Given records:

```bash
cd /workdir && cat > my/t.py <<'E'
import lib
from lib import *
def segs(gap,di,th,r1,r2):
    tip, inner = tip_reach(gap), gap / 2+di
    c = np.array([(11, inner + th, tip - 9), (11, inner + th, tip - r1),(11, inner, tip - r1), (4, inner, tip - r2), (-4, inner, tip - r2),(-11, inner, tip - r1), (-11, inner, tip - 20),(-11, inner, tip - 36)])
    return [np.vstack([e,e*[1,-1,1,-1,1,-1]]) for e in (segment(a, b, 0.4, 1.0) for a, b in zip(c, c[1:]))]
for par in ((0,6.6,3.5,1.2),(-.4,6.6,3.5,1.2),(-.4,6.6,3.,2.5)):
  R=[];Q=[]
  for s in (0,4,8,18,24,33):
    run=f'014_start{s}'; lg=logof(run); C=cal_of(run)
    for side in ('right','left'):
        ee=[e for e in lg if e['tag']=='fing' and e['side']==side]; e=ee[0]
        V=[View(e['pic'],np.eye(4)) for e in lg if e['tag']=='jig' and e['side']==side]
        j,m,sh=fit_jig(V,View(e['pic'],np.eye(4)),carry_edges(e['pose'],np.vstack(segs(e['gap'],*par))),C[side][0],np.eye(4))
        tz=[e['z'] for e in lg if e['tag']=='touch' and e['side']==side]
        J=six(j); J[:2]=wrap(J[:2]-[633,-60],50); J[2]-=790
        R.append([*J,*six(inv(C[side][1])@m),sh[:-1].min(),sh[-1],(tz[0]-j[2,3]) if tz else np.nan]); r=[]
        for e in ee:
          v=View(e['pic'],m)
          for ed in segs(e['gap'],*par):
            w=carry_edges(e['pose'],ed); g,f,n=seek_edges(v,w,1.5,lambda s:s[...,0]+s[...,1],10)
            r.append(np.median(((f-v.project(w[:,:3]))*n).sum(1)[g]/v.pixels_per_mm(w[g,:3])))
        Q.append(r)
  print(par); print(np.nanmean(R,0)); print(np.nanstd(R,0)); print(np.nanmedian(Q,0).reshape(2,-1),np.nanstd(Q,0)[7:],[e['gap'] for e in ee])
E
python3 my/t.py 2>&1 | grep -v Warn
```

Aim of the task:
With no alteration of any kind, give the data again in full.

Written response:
```bash
cd /workdir && cat > my/t.py <<'E'
import lib
from lib import *
def segs(gap,di,th,r1,r2):
    tip, inner = tip_reach(gap), gap / 2+di
    c = np.array([(11, inner + th, tip - 9), (11, inner + th, tip - r1),(11, inner, tip - r1), (4, inner, tip - r2), (-4, inner, tip - r2),(-11, inner, tip - r1), (-11, inner, tip - 20),(-11, inner, tip - 36)])
    return [np.vstack([e,e*[1,-1,1,-1,1,-1]]) for e in (segment(a, b, 0.4, 1.0) for a, b in zip(c, c[1:]))]
for par in ((0,6.6,3.5,1.2),(-.4,6.6,3.5,1.2),(-.4,6.6,3.,2.5)):
  R=[];Q=[]
  for s in (0,4,8,18,24,33):
    run=f'014_start{s}'; lg=logof(run); C=cal_of(run)
    for side in ('right','left'):
        ee=[e for e in lg if e['tag']=='fing' and e['side']==side]; e=ee[0]
        V=[View(e['pic'],np.eye(4)) for e in lg if e['tag']=='jig' and e['side']==side]
        j,m,sh=fit_jig(V,View(e['pic'],np.eye(4)),carry_edges(e['pose'],np.vstack(segs(e['gap'],*par))),C[side][0],np.eye(4))
        tz=[e['z'] for e in lg if e['tag']=='touch' and e['side']==side]
        J=six(j); J[:2]=wrap(J[:2]-[633,-60],50); J[2]-=790
        R.append([*J,*six(inv(C[side][1])@m),sh[:-1].min(),sh[-1],(tz[0]-j[2,3]) if tz else np.nan]); r=[]
        for e in ee:
          v=View(e['pic'],m)
          for ed in segs(e['gap'],*par):
            w=carry_edges(e['pose'],ed); g,f,n=seek_edges(v,w,1.5,lambda s:s[...,0]+s[...,1],10)
            r.append(np.median(((f-v.project(w[:,:3]))*n).sum(1)[g]/v.pixels_per_mm(w[g,:3])))
        Q.append(r)
  print(par); print(np.nanmean(R,0)); print(np.nanstd(R,0)); print(np.nanmedian(Q,0).reshape(2,-1),np.nanstd(Q,0)[7:],[e['gap'] for e in ee])
E
python3 my/t.py 2>&1 | grep -v Warn
```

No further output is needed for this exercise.